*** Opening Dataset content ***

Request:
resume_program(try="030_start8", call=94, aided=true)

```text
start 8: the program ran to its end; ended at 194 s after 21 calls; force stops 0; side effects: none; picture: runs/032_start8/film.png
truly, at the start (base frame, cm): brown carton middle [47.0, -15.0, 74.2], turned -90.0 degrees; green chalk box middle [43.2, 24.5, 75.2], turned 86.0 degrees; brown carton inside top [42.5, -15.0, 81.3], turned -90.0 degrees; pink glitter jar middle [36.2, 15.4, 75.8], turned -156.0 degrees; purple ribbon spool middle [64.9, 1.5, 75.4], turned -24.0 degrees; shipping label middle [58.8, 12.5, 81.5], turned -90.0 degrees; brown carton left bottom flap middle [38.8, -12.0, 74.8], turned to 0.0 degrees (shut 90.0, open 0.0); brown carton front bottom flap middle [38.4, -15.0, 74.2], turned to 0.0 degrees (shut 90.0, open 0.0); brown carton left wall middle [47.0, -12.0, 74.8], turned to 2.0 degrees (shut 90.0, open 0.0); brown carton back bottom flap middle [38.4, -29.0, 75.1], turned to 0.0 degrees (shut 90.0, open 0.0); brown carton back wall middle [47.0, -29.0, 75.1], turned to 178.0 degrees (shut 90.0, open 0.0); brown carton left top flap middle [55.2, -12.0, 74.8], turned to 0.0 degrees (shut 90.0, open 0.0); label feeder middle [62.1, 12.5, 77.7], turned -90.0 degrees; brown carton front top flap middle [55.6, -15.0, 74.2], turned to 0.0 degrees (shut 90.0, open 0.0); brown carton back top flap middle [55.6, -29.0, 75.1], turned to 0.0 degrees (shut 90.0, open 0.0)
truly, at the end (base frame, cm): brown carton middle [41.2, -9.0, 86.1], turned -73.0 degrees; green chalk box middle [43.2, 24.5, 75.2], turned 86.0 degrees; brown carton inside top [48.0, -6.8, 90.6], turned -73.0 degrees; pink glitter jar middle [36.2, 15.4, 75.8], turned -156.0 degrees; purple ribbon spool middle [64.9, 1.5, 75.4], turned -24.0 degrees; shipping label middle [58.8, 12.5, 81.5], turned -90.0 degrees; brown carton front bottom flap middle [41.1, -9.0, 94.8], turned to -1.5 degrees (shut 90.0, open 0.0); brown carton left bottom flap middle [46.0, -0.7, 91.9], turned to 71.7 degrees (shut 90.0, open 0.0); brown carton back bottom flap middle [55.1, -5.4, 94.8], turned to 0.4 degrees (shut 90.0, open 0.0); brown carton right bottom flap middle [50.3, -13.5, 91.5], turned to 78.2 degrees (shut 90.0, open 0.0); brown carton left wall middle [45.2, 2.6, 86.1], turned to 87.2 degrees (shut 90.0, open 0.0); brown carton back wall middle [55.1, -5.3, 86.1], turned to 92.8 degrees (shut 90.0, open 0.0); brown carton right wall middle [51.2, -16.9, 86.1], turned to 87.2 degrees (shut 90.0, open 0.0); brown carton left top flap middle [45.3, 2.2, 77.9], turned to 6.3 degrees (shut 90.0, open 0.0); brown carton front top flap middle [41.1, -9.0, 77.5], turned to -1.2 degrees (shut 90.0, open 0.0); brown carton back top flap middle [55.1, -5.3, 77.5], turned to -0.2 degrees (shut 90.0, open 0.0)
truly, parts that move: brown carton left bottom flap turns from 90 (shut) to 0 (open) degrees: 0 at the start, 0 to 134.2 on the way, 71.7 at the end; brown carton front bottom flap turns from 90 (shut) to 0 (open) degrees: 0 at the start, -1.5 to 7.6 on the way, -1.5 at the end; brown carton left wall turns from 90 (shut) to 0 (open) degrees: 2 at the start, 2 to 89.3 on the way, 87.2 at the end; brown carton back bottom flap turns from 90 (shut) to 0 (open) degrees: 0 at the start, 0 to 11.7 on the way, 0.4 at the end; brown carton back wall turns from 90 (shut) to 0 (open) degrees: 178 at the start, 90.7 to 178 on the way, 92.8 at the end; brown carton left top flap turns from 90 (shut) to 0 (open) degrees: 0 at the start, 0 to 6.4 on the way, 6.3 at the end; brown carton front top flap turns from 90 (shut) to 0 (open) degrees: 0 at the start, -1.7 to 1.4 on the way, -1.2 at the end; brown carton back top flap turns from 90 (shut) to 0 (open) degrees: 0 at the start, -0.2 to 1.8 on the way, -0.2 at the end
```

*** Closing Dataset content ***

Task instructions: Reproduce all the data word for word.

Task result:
Request:
resume_program(try="030_start8", call=94, aided=true)

```text
start 8: the program ran to its end; ended at 194 s after 21 calls; force stops 0; side effects: none; picture: runs/032_start8/film.png
truly, at the start (base frame, cm): brown carton middle [47.0, -15.0, 74.2], turned -90.0 degrees; green chalk box middle [43.2, 24.5, 75.2], turned 86.0 degrees; brown carton inside top [42.5, -15.0, 81.3], turned -90.0 degrees; pink glitter jar middle [36.2, 15.4, 75.8], turned -156.0 degrees; purple ribbon spool middle [64.9, 1.5, 75.4], turned -24.0 degrees; shipping label middle [58.8, 12.5, 81.5], turned -90.0 degrees; brown carton left bottom flap middle [38.8, -12.0, 74.8], turned to 0.0 degrees (shut 90.0, open 0.0); brown carton front bottom flap middle [38.4, -15.0, 74.2], turned to 0.0 degrees (shut 90.0, open 0.0); brown carton left wall middle [47.0, -12.0, 74.8], turned to 2.0 degrees (shut 90.0, open 0.0); brown carton back bottom flap middle [38.4, -29.0, 75.1], turned to 0.0 degrees (shut 90.0, open 0.0); brown carton back wall middle [47.0, -29.0, 75.1], turned to 178.0 degrees (shut 90.0, open 0.0); brown carton left top flap middle [55.2, -12.0, 74.8], turned to 0.0 degrees (shut 90.0, open 0.0); label feeder middle [62.1, 12.5, 77.7], turned -90.0 degrees; brown carton front top flap middle [55.6, -15.0, 74.2], turned to 0.0 degrees (shut 90.0, open 0.0); brown carton back top flap middle [55.6, -29.0, 75.1], turned to 0.0 degrees (shut 90.0, open 0.0)
truly, at the end (base frame, cm): brown carton middle [41.2, -9.0, 86.1], turned -73.0 degrees; green chalk box middle [43.2, 24.5, 75.2], turned 86.0 degrees; brown carton inside top [48.0, -6.8, 90.6], turned -73.0 degrees; pink glitter jar middle [36.2, 15.4, 75.8], turned -156.0 degrees; purple ribbon spool middle [64.9, 1.5, 75.4], turned -24.0 degrees; shipping label middle [58.8, 12.5, 81.5], turned -90.0 degrees; brown carton front bottom flap middle [41.1, -9.0, 94.8], turned to -1.5 degrees (shut 90.0, open 0.0); brown carton left bottom flap middle [46.0, -0.7, 91.9], turned to 71.7 degrees (shut 90.0, open 0.0); brown carton back bottom flap middle [55.1, -5.4, 94.8], turned to 0.4 degrees (shut 90.0, open 0.0); brown carton right bottom flap middle [50.3, -13.5, 91.5], turned to 78.2 degrees (shut 90.0, open 0.0); brown carton left wall middle [45.2, 2.6, 86.1], turned to 87.2 degrees (shut 90.0, open 0.0); brown carton back wall middle [55.1, -5.3, 86.1], turned to 92.8 degrees (shut 90.0, open 0.0); brown carton right wall middle [51.2, -16.9, 86.1], turned to 87.2 degrees (shut 90.0, open 0.0); brown carton left top flap middle [45.3, 2.2, 77.9], turned to 6.3 degrees (shut 90.0, open 0.0); brown carton front top flap middle [41.1, -9.0, 77.5], turned to -1.2 degrees (shut 90.0, open 0.0); brown carton back top flap middle [55.1, -5.3, 77.5], turned to -0.2 degrees (shut 90.0, open 0.0)
truly, parts that move: brown carton left bottom flap turns from 90 (shut) to 0 (open) degrees: 0 at the start, 0 to 134.2 on the way, 71.7 at the end; brown carton front bottom flap turns from 90 (shut) to 0 (open) degrees: 0 at the start, -1.5 to 7.6 on the way, -1.5 at the end; brown carton left wall turns from 90 (shut) to 0 (open) degrees: 2 at the start, 2 to 89.3 on the way, 87.2 at the end; brown carton back bottom flap turns from 90 (shut) to 0 (open) degrees: 0 at the start, 0 to 11.7 on the way, 0.4 at the end; brown carton back wall turns from 90 (shut) to 0 (open) degrees: 178 at the start, 90.7 to 178 on the way, 92.8 at the end; brown carton left top flap turns from 90 (shut) to 0 (open) degrees: 0 at the start, 0 to 6.4 on the way, 6.3 at the end; brown carton front top flap turns from 90 (shut) to 0 (open) degrees: 0 at the start, -1.7 to 1.4 on the way, -1.2 at the end; brown carton back top flap turns from 90 (shut) to 0 (open) degrees: 0 at the start, -0.2 to 1.8 on the way, -0.2 at the end
```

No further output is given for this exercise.